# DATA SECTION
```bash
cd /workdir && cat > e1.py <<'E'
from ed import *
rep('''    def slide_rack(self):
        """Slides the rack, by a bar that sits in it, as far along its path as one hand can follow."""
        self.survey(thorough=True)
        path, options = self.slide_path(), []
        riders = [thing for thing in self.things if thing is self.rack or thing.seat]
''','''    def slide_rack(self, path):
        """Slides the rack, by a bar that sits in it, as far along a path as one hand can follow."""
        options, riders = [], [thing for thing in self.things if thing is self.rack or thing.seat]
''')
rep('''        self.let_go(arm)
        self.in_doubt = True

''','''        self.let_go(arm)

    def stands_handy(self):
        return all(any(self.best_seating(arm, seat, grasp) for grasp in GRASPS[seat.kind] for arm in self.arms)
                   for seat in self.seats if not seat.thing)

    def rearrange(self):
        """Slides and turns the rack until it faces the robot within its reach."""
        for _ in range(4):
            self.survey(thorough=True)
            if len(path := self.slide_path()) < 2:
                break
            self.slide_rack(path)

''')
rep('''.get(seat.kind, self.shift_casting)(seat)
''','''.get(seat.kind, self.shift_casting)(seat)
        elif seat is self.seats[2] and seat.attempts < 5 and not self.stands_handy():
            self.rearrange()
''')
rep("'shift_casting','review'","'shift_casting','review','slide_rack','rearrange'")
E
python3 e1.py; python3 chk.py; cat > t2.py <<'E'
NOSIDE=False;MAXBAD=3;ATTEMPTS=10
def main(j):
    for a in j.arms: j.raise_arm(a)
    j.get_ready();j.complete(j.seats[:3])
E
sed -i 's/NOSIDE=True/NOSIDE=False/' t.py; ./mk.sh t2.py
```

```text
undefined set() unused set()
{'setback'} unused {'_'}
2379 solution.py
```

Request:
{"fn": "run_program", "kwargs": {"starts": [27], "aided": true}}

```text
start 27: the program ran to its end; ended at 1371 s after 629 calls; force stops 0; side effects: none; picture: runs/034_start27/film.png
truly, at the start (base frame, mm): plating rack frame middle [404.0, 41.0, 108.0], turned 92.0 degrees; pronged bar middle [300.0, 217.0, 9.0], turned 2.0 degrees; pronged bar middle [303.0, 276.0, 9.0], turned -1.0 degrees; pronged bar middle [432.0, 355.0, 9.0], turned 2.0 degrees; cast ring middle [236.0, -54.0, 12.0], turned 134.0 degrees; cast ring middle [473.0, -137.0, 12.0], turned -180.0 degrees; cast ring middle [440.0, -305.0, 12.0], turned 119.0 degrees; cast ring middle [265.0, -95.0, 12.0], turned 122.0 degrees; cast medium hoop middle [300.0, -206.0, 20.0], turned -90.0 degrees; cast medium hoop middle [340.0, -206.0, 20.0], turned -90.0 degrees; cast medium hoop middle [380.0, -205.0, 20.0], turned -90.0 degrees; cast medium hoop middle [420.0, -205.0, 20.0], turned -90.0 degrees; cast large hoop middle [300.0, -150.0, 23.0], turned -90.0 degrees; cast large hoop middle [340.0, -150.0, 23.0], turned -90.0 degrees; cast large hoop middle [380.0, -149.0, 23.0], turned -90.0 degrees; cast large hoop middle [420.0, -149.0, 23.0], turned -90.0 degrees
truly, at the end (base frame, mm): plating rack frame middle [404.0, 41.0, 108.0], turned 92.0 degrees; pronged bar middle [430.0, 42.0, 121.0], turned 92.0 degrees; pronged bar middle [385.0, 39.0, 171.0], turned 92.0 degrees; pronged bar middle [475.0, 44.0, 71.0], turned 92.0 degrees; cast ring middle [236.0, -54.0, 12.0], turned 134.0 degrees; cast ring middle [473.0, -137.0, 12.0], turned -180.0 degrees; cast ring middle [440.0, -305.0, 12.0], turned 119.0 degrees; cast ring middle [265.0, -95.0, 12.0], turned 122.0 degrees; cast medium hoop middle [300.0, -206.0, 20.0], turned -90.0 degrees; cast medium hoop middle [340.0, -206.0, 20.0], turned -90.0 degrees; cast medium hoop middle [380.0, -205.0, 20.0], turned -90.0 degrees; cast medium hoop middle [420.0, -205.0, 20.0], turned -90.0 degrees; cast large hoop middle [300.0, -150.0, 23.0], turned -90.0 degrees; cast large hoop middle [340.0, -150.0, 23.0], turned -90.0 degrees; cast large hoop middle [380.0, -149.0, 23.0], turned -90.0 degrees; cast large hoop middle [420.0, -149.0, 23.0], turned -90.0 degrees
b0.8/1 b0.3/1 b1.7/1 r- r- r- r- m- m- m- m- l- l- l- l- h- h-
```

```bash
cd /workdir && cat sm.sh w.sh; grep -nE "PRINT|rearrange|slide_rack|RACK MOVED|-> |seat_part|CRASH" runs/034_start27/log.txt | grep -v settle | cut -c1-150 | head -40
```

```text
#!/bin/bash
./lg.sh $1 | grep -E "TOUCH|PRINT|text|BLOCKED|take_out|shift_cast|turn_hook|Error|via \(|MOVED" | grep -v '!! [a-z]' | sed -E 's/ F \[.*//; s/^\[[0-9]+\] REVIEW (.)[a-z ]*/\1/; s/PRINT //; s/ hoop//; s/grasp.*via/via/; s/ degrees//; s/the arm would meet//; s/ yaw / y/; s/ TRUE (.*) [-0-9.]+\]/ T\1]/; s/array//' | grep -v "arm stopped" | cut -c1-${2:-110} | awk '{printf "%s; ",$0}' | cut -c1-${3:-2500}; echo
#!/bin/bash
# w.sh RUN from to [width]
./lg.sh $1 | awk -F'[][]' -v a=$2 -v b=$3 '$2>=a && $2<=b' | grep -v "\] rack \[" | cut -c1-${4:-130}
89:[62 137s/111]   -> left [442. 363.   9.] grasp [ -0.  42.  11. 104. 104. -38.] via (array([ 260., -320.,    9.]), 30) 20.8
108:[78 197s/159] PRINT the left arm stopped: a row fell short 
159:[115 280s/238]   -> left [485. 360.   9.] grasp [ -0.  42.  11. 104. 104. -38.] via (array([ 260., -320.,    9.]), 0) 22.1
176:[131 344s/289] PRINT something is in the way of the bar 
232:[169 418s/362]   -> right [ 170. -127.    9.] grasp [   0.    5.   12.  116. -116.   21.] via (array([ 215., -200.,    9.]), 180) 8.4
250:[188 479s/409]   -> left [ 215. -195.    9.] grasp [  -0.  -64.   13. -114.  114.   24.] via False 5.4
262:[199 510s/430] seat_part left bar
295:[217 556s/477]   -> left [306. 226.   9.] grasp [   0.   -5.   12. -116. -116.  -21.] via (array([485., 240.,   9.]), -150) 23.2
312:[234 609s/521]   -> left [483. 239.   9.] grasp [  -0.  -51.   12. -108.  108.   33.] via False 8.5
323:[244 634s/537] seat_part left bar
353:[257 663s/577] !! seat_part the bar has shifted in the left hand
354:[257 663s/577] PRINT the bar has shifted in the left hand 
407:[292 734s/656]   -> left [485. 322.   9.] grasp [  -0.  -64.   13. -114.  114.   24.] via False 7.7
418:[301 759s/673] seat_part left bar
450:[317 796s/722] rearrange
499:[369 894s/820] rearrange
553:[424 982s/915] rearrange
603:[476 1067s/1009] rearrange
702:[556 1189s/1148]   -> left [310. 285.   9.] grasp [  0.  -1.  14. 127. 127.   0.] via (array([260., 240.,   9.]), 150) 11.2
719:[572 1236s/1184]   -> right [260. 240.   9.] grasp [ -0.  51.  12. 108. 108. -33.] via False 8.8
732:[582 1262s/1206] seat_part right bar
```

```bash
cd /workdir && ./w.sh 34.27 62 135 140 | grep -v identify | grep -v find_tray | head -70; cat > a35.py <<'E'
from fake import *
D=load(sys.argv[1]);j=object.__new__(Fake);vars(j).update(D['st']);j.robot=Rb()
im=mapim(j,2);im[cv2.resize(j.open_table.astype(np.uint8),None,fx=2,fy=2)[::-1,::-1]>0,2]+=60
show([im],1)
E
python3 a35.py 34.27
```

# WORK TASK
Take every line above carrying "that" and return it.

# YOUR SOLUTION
        """Slides the rack, by a bar that sits in it, as far along its path as one hand can follow."""
        """Slides the rack, by a bar that sits in it, as far along a path as one hand can follow."""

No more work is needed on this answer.